Она действительно ничего не видела, потому что зажмурилась от страха, когда дядька скомандовал: «Фас!» Какая-то старушка из окна видела, что фельдшер Ерофеев ударил пса рукой в грудь. Ножа не видела. Никто его не видел. Обыскали Сашу, машину, всю детскую площадку – не нашли ничего. На вопрос: «Где нож?» – Ерофеев усмехнулся. С него взяли подписку. Врачи и бригада уехали на подстанцию. Сомов о чем-то негромко говорил с Ерофеевым в салоне машины, пока ехали «домой». Таня не слышала – ее посадили вперед и закрыли окошечко.
Она старалась не думать о собаке. Девочка, которая чуть не осталась без руки. Вот! Ерофеев перевязал ей плечо жгутом. Подвесили перекушенную руку на косынке. Ввели пол-ампулки наркотика под кожу. И опять Таня заметила, что повод к вызову и реальные обстоятельства не совпадают. Девочку сразу взяли на операцию. А врач в приемном спросил:
– Собака не бешеная?
– Там хозяин бешеный, – ответил Ерофеев, – собака убита. А этот моральный урод рыдает над трупом, который мы не могли забрать. Он натравливал собаку на гуляющих детей.
– Разберемся, – сказал врач приемного отделения, – наверняка полиция приедет. Насчет собаки выясним. Будет нужно, от бешенства привьем.

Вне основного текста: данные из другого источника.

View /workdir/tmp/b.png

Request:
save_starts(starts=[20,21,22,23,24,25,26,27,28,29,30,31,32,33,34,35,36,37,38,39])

Старшая сестра пострадавшей девочки ревела всю дорогу, жалела сестру, потом боялась, что ей влетит от родителей. Откуда кто что узнал? Но не успела скорая уехать из приемного отделения, а у ворот больницы остановилась машина «Новости-ТВ» – бойкие корреспонденты накинулись на Ерофеева с вопросами. Родилась версия, что пса-агрессора пристрелила полиция. Нет, все-таки впечатления слишком сильные.
Потом они еще поехали на вызов. А уже к вечеру, когда возвращались, закрякал Сашин телефон. Мужчина, сорок четыре года, температура, кашель, астма. Ерофеев заполнил карту и сказал Тане:
– Видякин!
– А это кто? – не поняла стажерка.
– Хороший человек, – улыбнулся криво Ерофеев, – только болен очень. И если вызвал, значит, ему действительно плохо.